Our tips for a comfortable home

Run your heat pump in either heating or cooling mode, not auto.

If your heat pump is on auto, you may notice cool air when you only want warm air. Or warm air when you only want cool air.

Set the controller to a comfortable temperature somewhere in the range of 20 to 22 degrees.

Your room is not necessarily going to warm up faster by setting it to 30 degrees.


Allow the system enough time to achieve your desired temperature.

It takes a significant amount of energy to reduce/increase the overall temperature of your whole home.

If your home gets very hot in the summer, close your window treatments to reduce solar gain and close off spaces you don’t wish to control.

Your heat pump only operates in one mode at a time.

If you have one ducted system, you cannot heat one room and cool another. ie. If you want to cool and upstairs area, while heating a downstairs area, you will need two separate systems.

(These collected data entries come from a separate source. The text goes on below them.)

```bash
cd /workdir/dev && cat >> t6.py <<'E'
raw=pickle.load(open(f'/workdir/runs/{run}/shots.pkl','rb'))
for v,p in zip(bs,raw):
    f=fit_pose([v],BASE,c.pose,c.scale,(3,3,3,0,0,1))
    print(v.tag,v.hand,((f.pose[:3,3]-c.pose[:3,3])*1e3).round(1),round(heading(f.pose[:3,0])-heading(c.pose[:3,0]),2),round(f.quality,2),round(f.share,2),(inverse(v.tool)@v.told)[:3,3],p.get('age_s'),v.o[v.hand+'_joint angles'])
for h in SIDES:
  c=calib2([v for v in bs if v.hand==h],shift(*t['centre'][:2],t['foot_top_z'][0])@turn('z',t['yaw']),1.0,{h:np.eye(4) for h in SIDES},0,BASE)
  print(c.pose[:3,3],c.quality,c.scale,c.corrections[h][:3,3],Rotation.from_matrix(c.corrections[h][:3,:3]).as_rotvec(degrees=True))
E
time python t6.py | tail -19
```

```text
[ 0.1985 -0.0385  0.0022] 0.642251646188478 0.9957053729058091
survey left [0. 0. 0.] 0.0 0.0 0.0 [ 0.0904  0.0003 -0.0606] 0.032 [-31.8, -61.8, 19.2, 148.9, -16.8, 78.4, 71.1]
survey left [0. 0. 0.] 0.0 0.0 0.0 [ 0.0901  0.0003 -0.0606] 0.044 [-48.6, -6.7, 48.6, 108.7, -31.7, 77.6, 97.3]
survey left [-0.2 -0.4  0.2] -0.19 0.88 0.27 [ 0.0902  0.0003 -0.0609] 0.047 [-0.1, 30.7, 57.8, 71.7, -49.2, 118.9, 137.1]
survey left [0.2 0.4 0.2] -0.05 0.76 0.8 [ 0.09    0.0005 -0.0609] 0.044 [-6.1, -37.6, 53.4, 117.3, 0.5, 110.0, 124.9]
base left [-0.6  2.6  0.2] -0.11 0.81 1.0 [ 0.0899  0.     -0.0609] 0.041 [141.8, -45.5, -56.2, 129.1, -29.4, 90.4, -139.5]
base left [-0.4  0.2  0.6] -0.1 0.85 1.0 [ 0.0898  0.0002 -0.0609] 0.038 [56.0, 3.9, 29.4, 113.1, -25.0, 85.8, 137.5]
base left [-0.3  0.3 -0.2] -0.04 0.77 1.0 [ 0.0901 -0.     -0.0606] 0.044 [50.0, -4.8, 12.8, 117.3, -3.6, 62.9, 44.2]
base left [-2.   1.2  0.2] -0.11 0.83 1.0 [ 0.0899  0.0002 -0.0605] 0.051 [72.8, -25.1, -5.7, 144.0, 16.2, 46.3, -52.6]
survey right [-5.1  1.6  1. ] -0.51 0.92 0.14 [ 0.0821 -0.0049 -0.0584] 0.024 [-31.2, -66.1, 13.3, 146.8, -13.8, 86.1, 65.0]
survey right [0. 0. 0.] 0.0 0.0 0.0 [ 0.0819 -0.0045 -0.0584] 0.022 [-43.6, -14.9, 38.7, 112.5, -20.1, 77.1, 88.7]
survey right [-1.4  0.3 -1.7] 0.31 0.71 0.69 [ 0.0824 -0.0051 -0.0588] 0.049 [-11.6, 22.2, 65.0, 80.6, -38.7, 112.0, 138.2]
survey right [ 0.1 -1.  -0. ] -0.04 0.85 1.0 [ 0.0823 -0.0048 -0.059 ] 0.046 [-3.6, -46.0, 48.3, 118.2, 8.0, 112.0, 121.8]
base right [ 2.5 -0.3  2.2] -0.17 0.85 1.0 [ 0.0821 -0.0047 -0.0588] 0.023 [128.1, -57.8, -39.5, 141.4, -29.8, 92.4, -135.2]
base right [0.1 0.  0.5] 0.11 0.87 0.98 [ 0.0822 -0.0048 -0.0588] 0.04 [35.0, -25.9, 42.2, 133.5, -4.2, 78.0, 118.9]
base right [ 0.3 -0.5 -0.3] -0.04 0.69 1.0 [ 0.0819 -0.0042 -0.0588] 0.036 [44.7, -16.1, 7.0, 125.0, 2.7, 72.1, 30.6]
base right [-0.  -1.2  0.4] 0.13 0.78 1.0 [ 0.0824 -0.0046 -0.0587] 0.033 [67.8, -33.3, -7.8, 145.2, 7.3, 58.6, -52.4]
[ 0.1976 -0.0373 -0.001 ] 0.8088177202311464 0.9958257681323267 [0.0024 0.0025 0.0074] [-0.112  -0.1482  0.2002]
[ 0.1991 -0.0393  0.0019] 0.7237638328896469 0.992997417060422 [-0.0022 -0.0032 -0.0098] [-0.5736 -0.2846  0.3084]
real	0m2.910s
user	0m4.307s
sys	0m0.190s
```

Condensation forming on your grilles? Try to keep the humidity down in your home by running your system on cooling mode at a reasonable temperature such as 22 degrees.

By setting the system to a low temperature  (ie 16 degrees) and pumping cold air into a warm environment you increase the differential between the air in your home and the heat pump and encourage condensation on the grilles.

Trying to warm your room, but you notice a cool draft.

The heatpump is circulating your air and the cool draft is the unheated air cycling around your room. Try closing doors and turning your heat pump on a little bit earlier to help the room warm up.

It’s too drafty.

Try reducing your fan speed before making any adjustments to diffusers or dampers on a ducted system. You can unbalance the flow of air around your home if you don’t adjust it correctly. You may wish to programme your system to start operating an hour before you get home.

Only run the heat pump when you need it.

Leaving your heatpump on 24/7 can be expensive. You could use the timer function to programme it to come on 30 minutes before you want to use the room.


It’s frosty and my heat pump doesn’t seem to be heating my room.

When the temperatures drop, our heat pumps work harder to heat your space. You might notice it stops all together and starts flashing.

Get ahead of the coldest times of the day by using your timer function. Starting your heatpump before the frost sets in can allow your room to warm up early. Having a warmer room may mean you don’t notice the affect the outside temperature is having on your heatpump.

Heat pumps will run through a process called a ‘defrost’. This is normal and is a way for your heat pump to clear the outdoor unit of ice and frost. It may stop heating, make funny noises, flash its lights and even push cooler air around while it runs through this cycle.